When is it ok to prevent a new life?

  • failing to have sex and children is wrong

    Votes: 1 1.4%
  • sex with contraception is wrong

    Votes: 0 0.0%
  • abortion is wrong at any gestational age

    Votes: 4 5.4%
  • abortion is wrong after 12 weeks (most countries)

    Votes: 11 14.9%
  • abortion is wrong after 18 weeks (Sweden)

    Votes: 6 8.1%
  • abortion is wrong after 24 weeks (UK etc.)

    Votes: 16 21.6%
  • abortion is ok also after 24 weeks

    Votes: 16 21.6%
  • Spartan infanticide is ok directly after birth

    Votes: 2 2.7%
  • Spartan infanticide is ok within 7 days after birth

    Votes: 4 5.4%
  • Spartan infanticide is ok within 1 month after birth

    Votes: 0 0.0%
  • Spartan infanticide is ok within 1 year after birth

    Votes: 14 18.9%

  • Total voters
    74
Not a well formed set of options. There's no set point where I consider abortion to become "wrong". There are various competing arguments for different points, and my current conclusion is malleable. So I wont vote.
 
At the point where it can survive without a womb around it. Basically if you took it out and it lives on its own, congrats, it's a birth. If not, congrats, it's an abortion.
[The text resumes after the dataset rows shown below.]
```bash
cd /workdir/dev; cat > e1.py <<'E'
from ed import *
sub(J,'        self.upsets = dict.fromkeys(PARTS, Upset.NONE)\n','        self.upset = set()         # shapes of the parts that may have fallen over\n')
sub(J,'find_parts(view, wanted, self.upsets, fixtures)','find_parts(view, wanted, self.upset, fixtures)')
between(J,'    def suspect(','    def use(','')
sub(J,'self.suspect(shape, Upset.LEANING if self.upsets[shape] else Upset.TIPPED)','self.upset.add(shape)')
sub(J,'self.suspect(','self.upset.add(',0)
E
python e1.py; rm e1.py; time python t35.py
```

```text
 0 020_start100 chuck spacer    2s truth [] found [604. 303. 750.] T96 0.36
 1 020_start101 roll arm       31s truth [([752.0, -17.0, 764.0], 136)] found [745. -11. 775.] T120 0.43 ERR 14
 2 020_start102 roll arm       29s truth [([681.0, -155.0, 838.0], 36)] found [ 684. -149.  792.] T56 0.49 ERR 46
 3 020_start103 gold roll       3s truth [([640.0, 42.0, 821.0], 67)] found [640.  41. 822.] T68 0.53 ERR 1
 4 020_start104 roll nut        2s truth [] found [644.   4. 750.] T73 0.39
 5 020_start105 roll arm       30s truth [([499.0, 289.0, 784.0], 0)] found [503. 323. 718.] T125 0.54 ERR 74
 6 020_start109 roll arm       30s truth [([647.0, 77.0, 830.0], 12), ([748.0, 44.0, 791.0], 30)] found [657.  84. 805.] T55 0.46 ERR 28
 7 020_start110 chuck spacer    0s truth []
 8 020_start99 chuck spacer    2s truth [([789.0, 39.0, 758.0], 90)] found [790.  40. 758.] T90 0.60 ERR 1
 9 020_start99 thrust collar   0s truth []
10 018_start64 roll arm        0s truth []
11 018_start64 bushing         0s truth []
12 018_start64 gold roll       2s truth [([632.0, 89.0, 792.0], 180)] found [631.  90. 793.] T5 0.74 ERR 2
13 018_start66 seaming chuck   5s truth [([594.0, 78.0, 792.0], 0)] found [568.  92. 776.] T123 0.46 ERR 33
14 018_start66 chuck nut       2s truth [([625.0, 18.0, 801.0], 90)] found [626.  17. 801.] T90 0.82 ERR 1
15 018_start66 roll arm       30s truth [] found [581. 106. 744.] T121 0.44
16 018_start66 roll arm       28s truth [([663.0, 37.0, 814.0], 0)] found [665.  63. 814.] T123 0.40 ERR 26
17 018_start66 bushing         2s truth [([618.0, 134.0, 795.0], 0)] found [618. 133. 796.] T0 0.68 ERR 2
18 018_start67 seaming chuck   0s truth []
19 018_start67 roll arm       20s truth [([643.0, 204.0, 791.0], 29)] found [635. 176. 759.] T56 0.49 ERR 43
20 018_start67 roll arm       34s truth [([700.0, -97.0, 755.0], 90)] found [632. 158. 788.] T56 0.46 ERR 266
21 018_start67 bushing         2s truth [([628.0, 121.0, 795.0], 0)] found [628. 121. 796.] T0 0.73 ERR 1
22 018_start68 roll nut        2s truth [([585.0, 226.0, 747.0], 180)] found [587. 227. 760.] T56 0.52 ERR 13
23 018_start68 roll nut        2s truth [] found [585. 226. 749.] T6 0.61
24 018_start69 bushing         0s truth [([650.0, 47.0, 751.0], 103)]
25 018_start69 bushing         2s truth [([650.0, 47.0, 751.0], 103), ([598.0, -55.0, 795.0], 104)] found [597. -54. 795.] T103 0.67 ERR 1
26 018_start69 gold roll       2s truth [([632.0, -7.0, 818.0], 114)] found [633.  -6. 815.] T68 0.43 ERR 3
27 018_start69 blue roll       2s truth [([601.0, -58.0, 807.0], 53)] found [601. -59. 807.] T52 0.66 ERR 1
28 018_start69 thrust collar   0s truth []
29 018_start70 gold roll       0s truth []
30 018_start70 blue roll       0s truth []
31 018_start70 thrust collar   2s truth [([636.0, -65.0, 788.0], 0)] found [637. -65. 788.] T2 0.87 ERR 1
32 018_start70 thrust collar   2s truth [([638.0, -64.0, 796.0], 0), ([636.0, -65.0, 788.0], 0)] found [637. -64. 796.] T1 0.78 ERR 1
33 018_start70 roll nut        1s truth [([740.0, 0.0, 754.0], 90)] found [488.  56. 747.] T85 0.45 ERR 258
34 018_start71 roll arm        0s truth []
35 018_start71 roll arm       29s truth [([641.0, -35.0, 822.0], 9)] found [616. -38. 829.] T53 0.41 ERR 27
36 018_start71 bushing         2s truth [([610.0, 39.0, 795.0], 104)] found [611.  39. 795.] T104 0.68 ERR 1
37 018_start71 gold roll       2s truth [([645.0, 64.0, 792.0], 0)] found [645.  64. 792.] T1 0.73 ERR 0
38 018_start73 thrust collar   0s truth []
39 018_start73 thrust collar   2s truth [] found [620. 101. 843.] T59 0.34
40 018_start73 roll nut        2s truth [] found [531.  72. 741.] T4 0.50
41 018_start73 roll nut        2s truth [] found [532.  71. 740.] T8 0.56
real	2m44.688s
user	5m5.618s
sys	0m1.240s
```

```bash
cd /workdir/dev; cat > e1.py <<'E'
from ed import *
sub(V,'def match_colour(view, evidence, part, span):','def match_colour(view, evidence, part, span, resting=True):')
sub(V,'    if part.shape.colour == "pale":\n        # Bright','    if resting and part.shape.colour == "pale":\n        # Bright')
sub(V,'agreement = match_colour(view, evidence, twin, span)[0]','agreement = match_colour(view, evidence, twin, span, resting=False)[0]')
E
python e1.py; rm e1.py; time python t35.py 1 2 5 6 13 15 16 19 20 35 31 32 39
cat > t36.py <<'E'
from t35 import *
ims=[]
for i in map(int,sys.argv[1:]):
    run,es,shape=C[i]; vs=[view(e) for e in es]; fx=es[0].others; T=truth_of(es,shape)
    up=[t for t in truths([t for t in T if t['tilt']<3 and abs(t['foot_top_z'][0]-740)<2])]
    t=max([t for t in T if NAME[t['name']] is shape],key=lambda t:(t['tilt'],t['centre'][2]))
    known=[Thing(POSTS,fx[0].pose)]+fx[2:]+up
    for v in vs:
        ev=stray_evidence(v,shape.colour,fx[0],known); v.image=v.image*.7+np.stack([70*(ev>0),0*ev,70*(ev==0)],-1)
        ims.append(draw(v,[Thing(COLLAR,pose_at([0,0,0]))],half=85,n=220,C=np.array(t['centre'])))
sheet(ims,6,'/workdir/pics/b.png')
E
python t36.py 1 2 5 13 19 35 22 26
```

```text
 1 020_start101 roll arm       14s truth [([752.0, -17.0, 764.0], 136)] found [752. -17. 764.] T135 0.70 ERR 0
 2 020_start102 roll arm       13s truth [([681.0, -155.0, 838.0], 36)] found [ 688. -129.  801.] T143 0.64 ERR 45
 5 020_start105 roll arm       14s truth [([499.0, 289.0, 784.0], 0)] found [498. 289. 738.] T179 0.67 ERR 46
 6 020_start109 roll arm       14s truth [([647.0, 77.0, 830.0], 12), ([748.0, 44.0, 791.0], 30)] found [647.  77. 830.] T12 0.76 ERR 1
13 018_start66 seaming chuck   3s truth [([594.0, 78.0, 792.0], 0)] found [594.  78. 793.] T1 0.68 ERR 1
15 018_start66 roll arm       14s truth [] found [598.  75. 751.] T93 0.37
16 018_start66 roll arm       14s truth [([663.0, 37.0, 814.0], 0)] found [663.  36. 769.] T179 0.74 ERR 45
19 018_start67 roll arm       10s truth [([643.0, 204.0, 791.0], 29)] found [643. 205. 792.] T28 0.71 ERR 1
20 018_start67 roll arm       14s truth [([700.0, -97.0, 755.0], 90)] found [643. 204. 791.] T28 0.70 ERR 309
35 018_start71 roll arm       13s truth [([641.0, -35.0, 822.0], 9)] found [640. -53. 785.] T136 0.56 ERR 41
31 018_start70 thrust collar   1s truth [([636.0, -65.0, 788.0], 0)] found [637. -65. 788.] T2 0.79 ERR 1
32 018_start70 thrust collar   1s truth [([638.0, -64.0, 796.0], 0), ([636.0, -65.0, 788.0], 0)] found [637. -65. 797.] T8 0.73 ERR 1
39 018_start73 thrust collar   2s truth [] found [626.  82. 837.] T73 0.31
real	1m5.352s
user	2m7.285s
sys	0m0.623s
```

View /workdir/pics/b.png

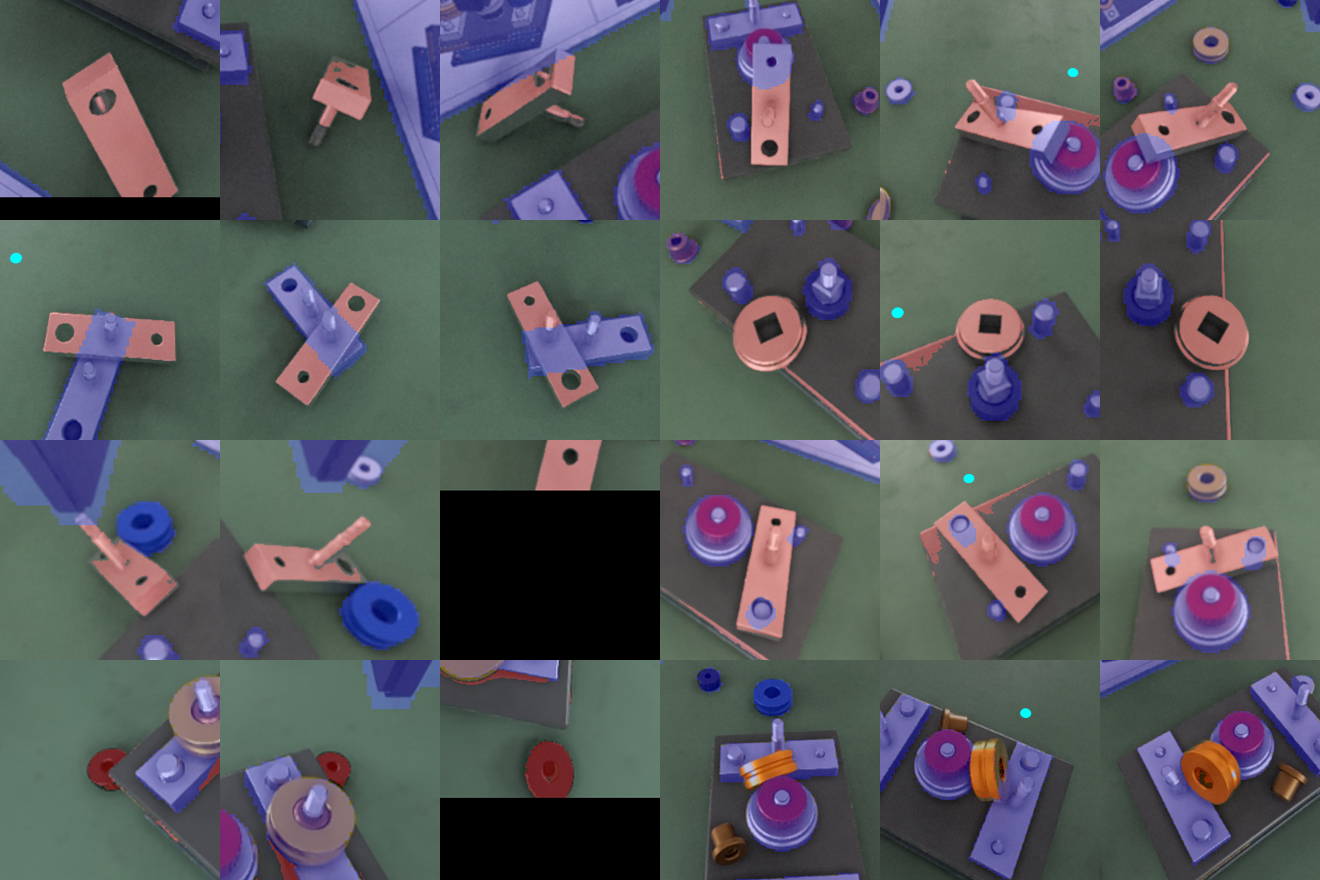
And if it needs some special machinery to live, well, then whoever is fussed about that can pay for it. If we don't count it as murder if someone doesn't sell the house to pay for some expensive machinery to keep a terminally ill relative alive -- and we don't -- then I don't see much of a problem with applying the same standard to a prematurely born baby who can't survive without such a machine. If the wingnuts want to keep someone alive at all cost, they can jolly well pay for it, or at least agree to universal healthcare. (Now that would be fun to see.)
 
I know several people who are poster children for retro-active abortions. :p
 
This is not something I would be willing to speak about in such broad generalities. I would need to know the details of a specific case before I could form an opinion on whether I could accept it.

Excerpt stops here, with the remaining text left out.